Aşk, Yepyeni Kalabilen Eski Bir Masaldır. H.HEİNE

27 Temmuz 2011 Çarşamba

Bir söz, Bir cümle...

Bugün eski defterlerimi ,eski blogumu gözden geçirdim... Ya eskiden fazla duygusal yaşamışım ya da duygularımı fazla abartmışım.Belki de sadece yansıtmışımdır... Ben açmıyorum da kapanmış defterleri, ya kapanmamış defterler dökülürse önüme...
**
Düşündüğüm ya da hayalini kurduğum bir şeyler var. Hayaller gibi ama gerçek olması için pembesini ya da beyazını azalttığım ,mutluluğa sınır getirdiğim,uçlarda olmayan, reele yaklaştırdığım idealar bunlar.
**

Bazı durumlar vardır ki  yaşandığı anda insanı acıtan, hani geçer elbet ya da geçebileceği gibi yaşarım yaşatırım dersiniz, öyle olmasını umarsınız ya da. Ama o vücuduna girmiş bir mikrobun etkisiz hale gelmesi mümkün olmuyormuş. Bu mikrobu senle bağımlı tutan tek şeyse düşünmekmiş. Bir hastalık gibi. Birisini kurtarmaya yönelmiş hatta başarmışken sanki sana bulaşmış gibi... Ölmemesi için ölmeyi göze almak gibi.. Bir söz , bir cümle aldığın derin nefesle iner ciğerine. Herhangi bir tütün ürününün içine çektiğinde zehirlendiğini anlamandan çok daha fazlasıdır yaşadığın. Yaşamak için nefes almak zorundasındır ve her nefes alışında daha çok yakar içini o söz, o cümle. Ciğerlerini doldurur, karnını ağrıtır, mideni bulandırır. Acıya alışık değilsen başın bile döner, bu acı çarptı beni dersin- alışmak istemezcesine-... Beynin senden bağımsız düşünmeye başlar ve tekrarlar içinden. İnanmak istediğine inanır , seni dinlemeden.

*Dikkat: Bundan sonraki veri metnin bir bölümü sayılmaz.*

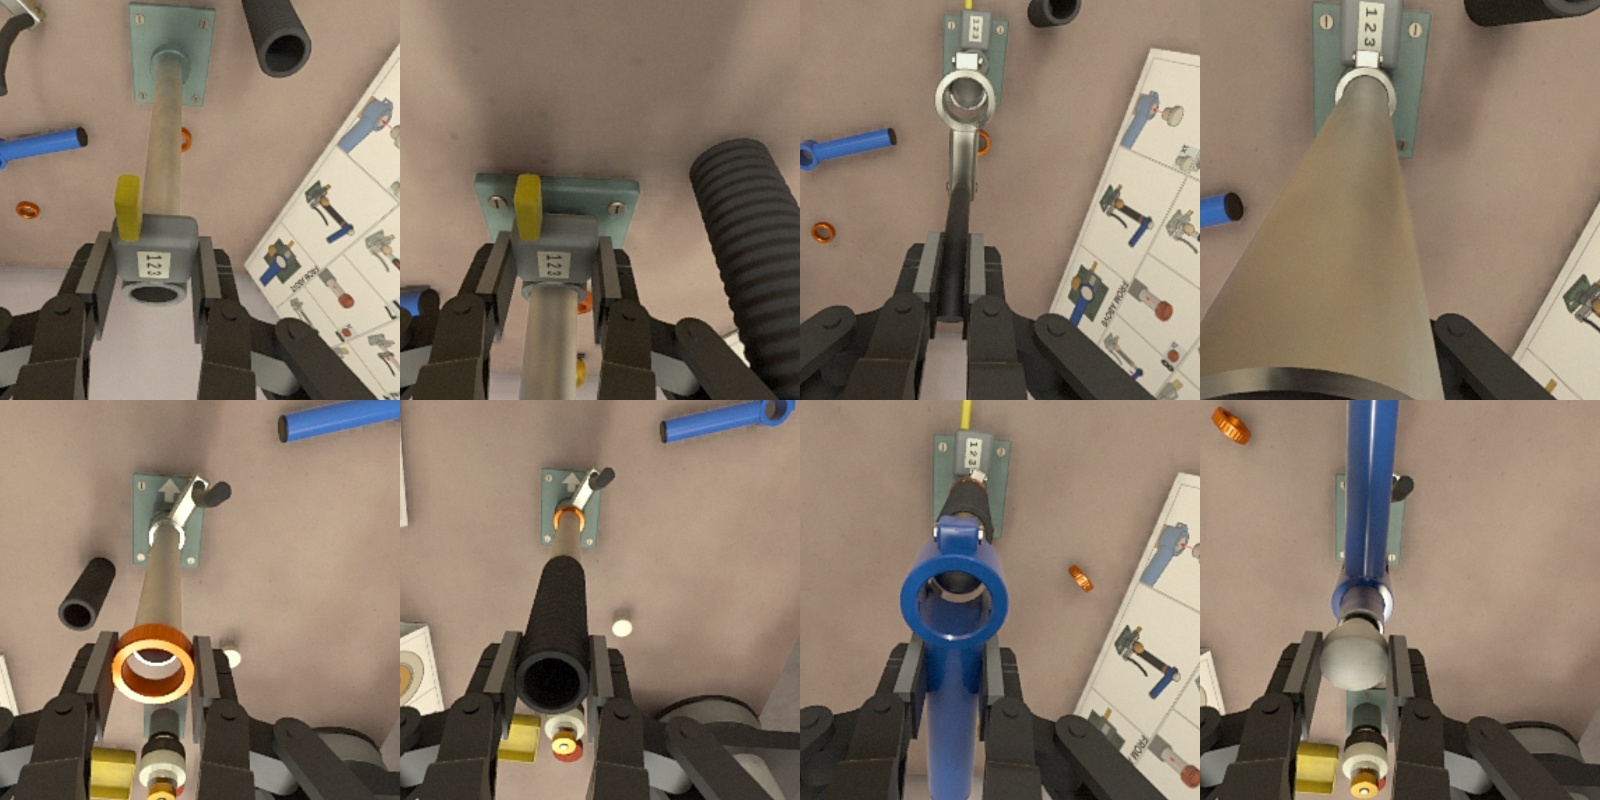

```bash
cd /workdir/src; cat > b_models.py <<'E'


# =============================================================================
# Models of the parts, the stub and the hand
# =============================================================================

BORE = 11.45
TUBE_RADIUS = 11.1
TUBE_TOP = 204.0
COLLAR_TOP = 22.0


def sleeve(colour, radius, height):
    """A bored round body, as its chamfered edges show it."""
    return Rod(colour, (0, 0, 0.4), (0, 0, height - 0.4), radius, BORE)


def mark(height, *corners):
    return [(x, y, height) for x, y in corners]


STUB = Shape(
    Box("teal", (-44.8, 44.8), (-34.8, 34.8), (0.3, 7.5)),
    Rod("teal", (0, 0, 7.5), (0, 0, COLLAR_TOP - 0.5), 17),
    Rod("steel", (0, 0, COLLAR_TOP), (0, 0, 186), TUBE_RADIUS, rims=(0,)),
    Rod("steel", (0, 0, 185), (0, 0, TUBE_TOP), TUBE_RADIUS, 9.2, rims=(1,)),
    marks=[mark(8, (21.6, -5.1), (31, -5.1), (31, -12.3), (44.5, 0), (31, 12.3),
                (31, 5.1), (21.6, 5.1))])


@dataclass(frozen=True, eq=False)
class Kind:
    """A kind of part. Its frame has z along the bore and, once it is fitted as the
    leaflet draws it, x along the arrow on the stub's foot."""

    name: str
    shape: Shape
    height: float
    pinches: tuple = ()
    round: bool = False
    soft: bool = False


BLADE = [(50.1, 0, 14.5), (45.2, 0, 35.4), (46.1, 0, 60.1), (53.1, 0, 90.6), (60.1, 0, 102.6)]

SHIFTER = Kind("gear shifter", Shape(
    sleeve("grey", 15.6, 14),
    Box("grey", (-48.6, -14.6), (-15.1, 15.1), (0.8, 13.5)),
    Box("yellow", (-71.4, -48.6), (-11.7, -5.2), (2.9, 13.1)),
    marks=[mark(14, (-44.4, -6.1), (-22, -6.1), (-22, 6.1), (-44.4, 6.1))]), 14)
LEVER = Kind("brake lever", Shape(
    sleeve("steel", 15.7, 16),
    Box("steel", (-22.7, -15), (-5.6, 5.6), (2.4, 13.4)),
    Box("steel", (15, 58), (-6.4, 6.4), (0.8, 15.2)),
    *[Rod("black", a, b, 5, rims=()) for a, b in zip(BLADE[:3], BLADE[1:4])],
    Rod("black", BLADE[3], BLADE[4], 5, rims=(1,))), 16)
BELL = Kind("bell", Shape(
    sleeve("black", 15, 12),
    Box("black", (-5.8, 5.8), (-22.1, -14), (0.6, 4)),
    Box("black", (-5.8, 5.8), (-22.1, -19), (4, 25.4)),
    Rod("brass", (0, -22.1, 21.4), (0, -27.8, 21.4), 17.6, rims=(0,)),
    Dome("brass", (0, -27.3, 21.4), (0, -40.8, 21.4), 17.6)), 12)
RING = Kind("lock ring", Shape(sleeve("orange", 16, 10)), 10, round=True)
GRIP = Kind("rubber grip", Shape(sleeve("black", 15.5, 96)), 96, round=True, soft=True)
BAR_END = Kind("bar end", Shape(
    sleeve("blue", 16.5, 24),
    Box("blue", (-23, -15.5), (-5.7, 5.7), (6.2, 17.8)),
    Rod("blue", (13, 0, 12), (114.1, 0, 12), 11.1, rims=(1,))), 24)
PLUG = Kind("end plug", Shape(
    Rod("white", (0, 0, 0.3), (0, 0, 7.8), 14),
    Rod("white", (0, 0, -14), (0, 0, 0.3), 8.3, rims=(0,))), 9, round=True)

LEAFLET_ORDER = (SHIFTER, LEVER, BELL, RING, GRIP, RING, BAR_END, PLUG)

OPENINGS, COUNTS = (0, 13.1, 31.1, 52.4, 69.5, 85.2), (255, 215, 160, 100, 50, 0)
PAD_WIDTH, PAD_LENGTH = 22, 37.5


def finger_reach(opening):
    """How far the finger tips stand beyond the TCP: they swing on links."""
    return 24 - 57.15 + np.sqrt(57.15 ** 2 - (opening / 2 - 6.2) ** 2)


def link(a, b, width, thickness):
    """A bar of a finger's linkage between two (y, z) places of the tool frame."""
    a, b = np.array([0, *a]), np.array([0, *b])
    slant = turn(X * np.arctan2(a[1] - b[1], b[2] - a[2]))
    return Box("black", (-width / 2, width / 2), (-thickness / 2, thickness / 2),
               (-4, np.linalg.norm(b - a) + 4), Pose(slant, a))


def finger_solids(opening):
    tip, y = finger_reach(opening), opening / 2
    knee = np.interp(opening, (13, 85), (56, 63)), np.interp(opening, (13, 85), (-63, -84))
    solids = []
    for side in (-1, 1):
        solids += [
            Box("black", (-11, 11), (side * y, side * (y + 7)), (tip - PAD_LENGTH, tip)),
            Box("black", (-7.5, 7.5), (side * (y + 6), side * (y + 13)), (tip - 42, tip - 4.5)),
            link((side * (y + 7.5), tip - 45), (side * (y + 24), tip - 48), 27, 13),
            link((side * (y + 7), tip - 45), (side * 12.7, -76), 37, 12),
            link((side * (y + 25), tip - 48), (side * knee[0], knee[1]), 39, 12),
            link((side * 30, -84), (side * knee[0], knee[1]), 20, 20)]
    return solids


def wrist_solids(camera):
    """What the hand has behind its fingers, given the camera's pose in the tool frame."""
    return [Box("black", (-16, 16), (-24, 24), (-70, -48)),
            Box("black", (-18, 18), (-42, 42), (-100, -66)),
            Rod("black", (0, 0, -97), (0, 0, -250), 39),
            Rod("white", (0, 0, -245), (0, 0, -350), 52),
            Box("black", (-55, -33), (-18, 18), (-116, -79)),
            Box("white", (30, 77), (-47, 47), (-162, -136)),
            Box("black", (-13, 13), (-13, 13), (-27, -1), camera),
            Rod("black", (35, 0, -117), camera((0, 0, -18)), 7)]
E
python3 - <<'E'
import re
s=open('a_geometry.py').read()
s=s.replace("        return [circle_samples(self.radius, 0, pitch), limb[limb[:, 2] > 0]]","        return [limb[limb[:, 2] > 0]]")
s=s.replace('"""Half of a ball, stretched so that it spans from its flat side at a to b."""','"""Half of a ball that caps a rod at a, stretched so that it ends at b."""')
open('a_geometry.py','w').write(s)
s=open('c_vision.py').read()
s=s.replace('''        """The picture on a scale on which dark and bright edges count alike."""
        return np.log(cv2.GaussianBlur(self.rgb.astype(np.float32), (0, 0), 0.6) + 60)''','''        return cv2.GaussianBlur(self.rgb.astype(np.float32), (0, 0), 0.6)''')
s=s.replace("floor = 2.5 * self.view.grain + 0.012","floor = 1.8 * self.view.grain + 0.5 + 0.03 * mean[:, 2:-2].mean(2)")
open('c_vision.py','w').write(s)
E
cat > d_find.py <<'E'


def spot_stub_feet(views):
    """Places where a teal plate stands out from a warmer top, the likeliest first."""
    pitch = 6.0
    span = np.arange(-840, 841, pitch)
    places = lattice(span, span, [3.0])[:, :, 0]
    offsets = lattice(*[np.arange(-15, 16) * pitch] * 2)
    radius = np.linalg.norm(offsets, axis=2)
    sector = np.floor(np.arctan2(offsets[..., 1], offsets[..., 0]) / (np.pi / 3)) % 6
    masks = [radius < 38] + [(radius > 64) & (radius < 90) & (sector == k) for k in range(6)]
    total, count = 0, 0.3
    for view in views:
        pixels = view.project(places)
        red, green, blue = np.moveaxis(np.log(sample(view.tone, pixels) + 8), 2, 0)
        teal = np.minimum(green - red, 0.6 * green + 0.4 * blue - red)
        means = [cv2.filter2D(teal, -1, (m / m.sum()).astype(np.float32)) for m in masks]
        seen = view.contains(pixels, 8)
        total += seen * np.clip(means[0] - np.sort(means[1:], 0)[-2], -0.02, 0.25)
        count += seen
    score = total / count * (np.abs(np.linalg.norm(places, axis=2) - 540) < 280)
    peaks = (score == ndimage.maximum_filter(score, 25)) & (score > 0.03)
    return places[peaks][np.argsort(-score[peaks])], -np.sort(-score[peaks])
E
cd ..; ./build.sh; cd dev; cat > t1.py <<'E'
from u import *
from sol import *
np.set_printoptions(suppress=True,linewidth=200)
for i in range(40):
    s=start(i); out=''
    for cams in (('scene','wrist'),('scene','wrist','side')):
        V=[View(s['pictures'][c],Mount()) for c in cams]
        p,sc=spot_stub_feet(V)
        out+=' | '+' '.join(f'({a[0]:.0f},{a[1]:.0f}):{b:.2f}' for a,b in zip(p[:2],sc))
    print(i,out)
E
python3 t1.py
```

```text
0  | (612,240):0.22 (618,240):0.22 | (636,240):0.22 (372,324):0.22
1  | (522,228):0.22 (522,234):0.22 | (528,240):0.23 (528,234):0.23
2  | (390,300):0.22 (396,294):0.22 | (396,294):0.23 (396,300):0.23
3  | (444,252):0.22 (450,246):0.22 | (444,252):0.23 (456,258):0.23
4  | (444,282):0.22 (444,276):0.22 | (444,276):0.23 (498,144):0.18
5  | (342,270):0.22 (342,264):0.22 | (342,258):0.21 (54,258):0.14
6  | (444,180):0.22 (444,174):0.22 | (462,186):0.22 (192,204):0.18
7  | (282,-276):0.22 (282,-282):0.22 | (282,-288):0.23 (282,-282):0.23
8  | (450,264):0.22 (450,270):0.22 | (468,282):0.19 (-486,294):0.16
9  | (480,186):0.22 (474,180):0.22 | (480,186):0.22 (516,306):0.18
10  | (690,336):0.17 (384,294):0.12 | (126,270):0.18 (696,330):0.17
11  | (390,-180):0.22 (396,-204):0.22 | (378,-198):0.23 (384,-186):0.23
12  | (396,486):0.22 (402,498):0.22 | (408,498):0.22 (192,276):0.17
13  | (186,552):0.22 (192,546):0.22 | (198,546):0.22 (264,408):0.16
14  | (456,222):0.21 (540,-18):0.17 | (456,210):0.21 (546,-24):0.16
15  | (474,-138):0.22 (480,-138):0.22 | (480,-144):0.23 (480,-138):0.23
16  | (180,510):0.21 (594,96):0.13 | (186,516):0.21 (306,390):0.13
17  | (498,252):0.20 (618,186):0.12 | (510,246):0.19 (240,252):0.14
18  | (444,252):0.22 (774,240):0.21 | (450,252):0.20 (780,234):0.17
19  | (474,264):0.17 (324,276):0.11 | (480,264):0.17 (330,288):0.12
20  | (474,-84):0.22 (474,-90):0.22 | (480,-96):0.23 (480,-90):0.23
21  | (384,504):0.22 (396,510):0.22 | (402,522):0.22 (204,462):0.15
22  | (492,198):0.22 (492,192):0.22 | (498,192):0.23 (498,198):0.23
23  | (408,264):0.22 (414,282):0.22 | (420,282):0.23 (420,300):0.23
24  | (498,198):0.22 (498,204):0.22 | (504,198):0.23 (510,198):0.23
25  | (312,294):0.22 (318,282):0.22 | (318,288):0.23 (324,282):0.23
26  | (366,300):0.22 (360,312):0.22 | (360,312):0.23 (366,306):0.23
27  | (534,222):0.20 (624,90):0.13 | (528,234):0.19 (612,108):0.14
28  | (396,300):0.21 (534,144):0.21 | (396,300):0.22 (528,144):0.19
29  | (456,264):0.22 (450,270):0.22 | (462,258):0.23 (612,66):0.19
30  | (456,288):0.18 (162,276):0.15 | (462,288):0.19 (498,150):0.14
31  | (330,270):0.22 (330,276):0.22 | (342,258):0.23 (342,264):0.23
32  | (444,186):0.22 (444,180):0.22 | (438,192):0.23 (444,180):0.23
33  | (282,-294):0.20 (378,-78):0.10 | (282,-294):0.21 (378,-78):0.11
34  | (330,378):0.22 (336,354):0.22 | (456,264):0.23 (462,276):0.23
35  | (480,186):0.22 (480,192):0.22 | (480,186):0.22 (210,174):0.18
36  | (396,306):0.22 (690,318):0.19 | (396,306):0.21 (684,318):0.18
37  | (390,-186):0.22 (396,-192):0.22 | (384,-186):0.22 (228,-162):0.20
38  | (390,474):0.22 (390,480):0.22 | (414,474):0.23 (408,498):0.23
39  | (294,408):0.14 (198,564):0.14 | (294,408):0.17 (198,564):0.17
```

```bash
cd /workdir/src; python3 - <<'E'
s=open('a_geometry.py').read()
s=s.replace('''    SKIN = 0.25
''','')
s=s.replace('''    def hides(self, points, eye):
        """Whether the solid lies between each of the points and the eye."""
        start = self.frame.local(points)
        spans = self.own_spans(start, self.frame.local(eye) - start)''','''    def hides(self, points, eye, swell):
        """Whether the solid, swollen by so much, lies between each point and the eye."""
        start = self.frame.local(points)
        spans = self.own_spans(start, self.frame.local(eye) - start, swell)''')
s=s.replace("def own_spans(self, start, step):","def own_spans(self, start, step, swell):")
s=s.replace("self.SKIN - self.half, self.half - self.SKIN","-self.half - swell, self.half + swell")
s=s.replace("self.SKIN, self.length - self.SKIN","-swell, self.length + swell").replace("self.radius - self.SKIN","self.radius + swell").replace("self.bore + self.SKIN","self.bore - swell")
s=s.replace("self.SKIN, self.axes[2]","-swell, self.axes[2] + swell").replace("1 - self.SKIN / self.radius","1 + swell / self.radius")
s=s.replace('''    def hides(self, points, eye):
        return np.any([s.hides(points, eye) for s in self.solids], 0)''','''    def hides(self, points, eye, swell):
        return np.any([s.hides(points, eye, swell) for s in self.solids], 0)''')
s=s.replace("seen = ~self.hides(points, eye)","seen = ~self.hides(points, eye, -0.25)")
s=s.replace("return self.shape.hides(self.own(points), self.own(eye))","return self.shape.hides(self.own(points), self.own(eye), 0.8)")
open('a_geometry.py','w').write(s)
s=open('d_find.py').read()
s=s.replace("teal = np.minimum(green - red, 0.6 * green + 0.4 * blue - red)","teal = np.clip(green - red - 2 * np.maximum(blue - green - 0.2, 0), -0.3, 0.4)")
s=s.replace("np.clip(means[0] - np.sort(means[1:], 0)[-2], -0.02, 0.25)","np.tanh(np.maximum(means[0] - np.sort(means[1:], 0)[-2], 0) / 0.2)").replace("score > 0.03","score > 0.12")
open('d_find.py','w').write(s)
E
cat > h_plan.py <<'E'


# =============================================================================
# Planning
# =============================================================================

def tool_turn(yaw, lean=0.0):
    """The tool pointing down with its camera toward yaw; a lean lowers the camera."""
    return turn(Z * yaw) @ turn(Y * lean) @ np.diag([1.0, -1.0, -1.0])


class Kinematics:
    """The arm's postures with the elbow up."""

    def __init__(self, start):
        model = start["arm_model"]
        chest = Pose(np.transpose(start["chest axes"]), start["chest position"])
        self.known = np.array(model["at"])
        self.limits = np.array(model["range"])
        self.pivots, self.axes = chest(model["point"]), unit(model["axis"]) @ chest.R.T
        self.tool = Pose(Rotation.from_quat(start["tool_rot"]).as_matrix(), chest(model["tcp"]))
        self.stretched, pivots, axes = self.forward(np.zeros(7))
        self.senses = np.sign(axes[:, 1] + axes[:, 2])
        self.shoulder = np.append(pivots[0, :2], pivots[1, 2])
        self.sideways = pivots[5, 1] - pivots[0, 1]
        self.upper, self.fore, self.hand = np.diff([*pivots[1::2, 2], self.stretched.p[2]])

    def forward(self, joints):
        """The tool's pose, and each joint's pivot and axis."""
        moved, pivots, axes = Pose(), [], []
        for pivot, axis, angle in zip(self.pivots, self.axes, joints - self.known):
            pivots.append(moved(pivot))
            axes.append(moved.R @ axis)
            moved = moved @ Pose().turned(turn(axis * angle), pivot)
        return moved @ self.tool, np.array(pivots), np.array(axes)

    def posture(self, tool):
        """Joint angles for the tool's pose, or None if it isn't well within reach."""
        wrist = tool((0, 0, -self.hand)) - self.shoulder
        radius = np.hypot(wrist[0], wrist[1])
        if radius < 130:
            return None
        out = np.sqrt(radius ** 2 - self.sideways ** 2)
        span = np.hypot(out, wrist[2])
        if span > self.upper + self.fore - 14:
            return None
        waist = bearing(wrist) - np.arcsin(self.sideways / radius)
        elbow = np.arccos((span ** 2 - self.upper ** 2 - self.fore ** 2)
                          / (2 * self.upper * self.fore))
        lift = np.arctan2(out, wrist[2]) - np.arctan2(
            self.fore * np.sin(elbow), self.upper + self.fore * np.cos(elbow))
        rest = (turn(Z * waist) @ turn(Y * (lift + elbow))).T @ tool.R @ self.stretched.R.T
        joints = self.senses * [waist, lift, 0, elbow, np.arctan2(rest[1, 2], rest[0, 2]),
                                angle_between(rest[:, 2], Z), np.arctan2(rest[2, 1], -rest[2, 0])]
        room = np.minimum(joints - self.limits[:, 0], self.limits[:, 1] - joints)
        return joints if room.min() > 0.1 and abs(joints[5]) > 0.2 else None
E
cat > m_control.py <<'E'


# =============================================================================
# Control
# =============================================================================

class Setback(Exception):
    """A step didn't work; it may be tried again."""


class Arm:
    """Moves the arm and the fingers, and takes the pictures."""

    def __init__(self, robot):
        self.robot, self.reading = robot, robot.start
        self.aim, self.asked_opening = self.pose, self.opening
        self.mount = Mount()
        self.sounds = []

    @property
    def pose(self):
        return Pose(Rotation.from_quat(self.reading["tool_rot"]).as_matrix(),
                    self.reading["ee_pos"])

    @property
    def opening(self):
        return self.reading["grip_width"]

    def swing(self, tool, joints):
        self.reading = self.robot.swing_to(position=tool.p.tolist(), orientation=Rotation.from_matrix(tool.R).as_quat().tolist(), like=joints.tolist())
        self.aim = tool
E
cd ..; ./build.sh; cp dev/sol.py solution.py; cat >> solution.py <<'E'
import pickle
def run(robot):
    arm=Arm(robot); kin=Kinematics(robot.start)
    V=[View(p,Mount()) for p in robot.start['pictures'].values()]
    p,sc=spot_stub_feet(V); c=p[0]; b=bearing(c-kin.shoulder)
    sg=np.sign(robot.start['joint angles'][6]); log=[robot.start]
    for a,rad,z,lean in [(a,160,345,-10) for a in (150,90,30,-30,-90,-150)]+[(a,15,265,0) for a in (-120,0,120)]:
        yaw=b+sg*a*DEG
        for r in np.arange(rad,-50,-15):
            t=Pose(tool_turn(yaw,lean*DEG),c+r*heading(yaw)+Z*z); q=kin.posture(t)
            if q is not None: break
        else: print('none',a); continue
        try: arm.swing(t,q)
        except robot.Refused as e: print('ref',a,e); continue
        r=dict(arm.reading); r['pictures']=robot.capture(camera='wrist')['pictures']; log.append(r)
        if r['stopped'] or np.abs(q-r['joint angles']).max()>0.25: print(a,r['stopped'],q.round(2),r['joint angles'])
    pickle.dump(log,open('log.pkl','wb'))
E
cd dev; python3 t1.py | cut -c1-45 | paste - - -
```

Bir söz yahut bir cümle. Geçmişten gelen,gününe yerleşen...Nasıl anlatmalı ? Acıyan bir yara gibi bedeninde. Acıtan ve gün geçtikçe kapanmak yerine sanki açılan. Kılıç ya da bıçak yarası değil bu. Bir çaba bir direniş bir hırs bir azim uğruna oluşan bir şey değildir çünkü. Ama için gider, can yakıcıdır. Kağıt kesiği gibidir işte. Keskin, net, kendini anlatmak ve sevmek uğruna yeniden, en çok, daha çok... Bir anlıktır, çok acıtır... üffff lersin ama, geçmez. Söndürmez sanki. O söz, o cümle ; kağıt kesiği gibidir. Yazmaktan bile vazgeçecek kadar yüz buruşturucur hissettirdiği. Acı, yanma, diş sıkma, sinir...Oysa amacı duyguların dile gelmesidir , kötü ya da galibiyet gibi bir niyeti yoktur. Naiftir... Dedim ya kılıç ya da bıçak gibi değildir . Daha masumdur, daha aşktır olmasını istediği ya da yazdığı şey o kağıtlara...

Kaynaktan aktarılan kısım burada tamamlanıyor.